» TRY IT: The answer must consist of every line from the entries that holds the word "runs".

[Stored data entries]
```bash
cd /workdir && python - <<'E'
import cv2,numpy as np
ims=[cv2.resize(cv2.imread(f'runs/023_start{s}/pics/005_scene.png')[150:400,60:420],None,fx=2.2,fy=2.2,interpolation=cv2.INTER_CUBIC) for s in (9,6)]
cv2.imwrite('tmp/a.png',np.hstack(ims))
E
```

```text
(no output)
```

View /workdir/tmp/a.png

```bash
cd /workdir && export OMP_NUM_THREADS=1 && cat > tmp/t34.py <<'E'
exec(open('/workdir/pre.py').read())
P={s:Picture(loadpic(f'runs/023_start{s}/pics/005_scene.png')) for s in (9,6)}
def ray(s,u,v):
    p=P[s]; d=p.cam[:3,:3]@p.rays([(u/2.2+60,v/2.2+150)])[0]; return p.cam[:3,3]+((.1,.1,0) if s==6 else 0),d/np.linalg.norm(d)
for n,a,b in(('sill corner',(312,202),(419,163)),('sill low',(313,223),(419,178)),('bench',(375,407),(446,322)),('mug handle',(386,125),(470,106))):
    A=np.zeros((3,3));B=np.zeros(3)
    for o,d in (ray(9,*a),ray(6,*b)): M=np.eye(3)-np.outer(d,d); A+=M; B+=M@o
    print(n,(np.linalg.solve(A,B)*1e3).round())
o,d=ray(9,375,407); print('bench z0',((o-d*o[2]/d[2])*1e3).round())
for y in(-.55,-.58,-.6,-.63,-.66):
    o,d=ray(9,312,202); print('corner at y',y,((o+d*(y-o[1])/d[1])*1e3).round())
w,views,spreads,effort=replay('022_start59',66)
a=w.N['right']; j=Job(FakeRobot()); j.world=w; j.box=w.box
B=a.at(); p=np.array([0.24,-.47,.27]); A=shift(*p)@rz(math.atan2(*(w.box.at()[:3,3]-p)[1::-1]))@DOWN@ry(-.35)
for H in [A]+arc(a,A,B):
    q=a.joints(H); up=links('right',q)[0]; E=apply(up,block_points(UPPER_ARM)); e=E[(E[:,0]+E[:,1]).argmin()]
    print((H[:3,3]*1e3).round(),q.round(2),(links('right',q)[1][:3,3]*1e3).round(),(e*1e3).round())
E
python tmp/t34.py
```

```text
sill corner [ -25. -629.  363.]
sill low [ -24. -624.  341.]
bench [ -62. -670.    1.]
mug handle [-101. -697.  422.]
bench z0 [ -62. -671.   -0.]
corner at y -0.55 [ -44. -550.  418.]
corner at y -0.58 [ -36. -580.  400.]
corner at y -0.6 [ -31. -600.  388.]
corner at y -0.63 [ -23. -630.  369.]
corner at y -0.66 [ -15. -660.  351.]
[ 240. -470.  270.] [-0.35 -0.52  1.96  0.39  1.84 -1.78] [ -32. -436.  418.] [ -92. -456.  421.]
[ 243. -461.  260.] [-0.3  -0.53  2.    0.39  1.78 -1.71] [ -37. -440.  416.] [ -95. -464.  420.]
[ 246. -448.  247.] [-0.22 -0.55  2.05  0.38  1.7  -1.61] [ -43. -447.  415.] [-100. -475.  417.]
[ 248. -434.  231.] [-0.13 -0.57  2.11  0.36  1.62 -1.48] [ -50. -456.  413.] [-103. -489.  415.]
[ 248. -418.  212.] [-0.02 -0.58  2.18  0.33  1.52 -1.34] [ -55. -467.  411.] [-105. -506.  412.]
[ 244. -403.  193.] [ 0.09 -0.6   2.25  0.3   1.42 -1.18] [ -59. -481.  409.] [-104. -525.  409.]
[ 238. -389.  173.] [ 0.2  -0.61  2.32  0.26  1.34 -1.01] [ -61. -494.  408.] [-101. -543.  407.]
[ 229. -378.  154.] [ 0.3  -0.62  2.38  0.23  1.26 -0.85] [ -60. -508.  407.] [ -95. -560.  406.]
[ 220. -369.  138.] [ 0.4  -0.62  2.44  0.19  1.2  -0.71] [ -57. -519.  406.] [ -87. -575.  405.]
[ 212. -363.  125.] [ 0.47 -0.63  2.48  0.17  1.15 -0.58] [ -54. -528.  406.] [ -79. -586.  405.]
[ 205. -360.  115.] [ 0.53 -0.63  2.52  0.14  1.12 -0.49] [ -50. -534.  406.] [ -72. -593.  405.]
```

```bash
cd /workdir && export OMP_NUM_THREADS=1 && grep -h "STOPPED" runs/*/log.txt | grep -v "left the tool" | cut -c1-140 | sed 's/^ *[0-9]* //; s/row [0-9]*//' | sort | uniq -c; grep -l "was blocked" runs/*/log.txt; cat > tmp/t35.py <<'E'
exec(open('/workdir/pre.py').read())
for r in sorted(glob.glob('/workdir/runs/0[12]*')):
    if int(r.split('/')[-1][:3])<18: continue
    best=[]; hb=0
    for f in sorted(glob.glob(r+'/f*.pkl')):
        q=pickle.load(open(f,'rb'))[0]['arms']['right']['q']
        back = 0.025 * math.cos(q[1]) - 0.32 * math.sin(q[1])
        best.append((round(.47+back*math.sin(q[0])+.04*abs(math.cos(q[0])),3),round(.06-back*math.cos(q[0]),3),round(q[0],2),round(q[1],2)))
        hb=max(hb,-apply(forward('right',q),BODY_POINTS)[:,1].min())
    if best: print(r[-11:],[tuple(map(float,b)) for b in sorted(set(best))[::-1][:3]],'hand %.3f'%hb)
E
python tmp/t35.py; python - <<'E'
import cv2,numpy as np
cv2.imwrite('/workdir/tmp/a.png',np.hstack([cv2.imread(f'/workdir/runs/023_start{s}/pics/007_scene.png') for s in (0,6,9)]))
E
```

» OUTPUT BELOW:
ims=[cv2.resize(cv2.imread(f'runs/023_start{s}/pics/005_scene.png')[150:400,60:420],None,fx=2.2,fy=2.2,interpolation=cv2.INTER_CUBIC) for s in (9,6)]
P={s:Picture(loadpic(f'runs/023_start{s}/pics/005_scene.png')) for s in (9,6)}
cd /workdir && export OMP_NUM_THREADS=1 && grep -h "STOPPED" runs/*/log.txt | grep -v "left the tool" | cut -c1-140 | sed 's/^ *[0-9]* //; s/row [0-9]*//' | sort | uniq -c; grep -l "was blocked" runs/*/log.txt; cat > tmp/t35.py <<'E'
for r in sorted(glob.glob('/workdir/runs/0[12]*')):
cv2.imwrite('/workdir/tmp/a.png',np.hstack([cv2.imread(f'/workdir/runs/023_start{s}/pics/007_scene.png') for s in (0,6,9)]))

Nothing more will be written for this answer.